Well, that was a personal comment. Surprise, surprise. Miranda was in shock. Still, they had a real purpose here. And it wasn’t to needle Knight. “Thought you didn’t see it.”

“I’ve seen photos.”

Oh, interesting. Something she would delve into later. Cyber-stalking her, perhaps?

"Anything in there besides crumbs?" Pierce asked. She pulled in a deep breath before looking. That drawing was bothering her more than she was going to tell her two boy buddies now.

Miranda held it open wider, looked again. There was something in the bottom crumpled up.

A wad of paper, balled up tight. She tilted it toward Pierce, who snapped a photo. Miranda pulled it free.

She set the lunch bag aside and started to smooth the paper flat on the table. Gently.
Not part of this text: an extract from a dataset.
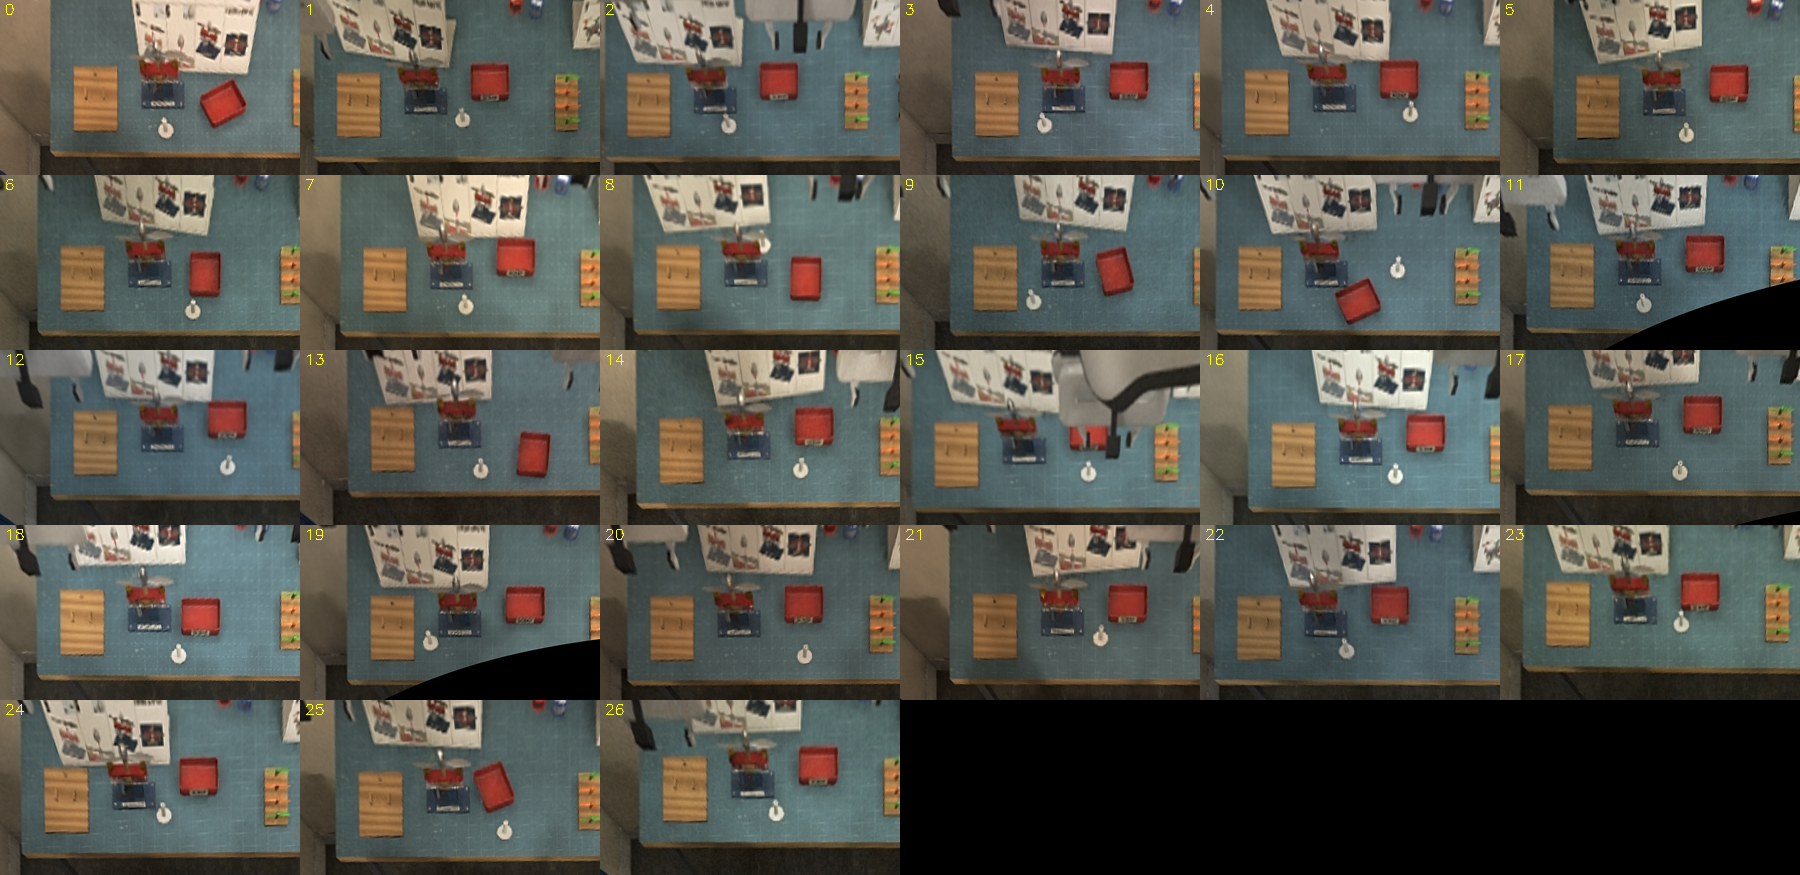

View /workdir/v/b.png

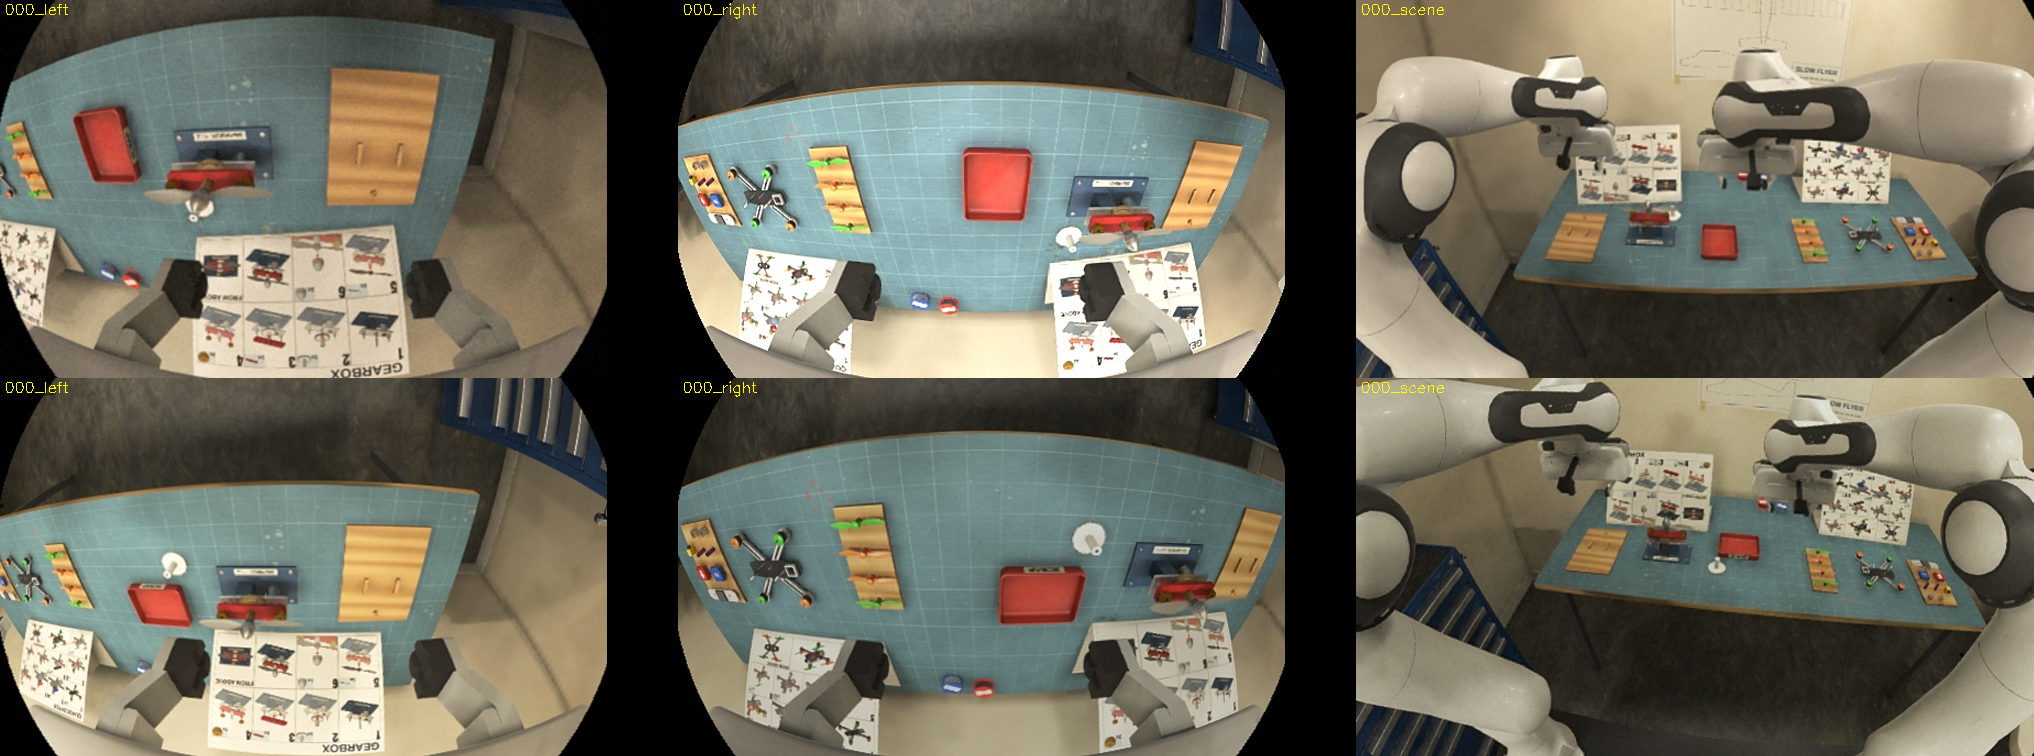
She’d learned long ago how not to screw with evidence. The forensics people got really, really angry when that happened.

She looked down at the letter.

U diserve to fucking die. In bright red marker.

"Well, this is rather succinct," Miranda said.

There was a sticky note on the bottom, with blue ink, and in a more flowing hand.

Derek, I think Pete might be a little angry about last week!

"Wonder who Pete is," Miranda said. “Or…was.”

"I'll check the witness list," Pierce said. "See if there's a Pete anywhere in the files."

"And the sticky writer. That's someone who saw this threat and thought it was funny." It told her the writer was familiar with Derek enough to joke with him about something that had happened. Probably at work. “It’s sounds so casual to me. Like the person really knew Derek well enough to know how he’d react to this.”

"It could be a coworker," Pierce said. "Or family."

"The wording doesn't sound like family," Miranda said, thinking about it. They didn’t have a lot to go on, but this was his lunch bag. For work. "'I think Pete might be a little angry about last week.' That sounds like someone who was in the day-to-day. Someone who knew what happened last week."

"Someone at the factory," Knight said. “It makes the most sense.”

"If Pete worked there too, someone might remember him," Pierce said. "Especially if he had a reputation."

"Fingerprints first. Then Questionable Documents for the handwriting." Miranda picked up the evidence bag. She looked at Pierce. "Wonder if we have any super genius baby sisters in that department who can help us out?"

Now they had an actual lead to go on. It was a place to start.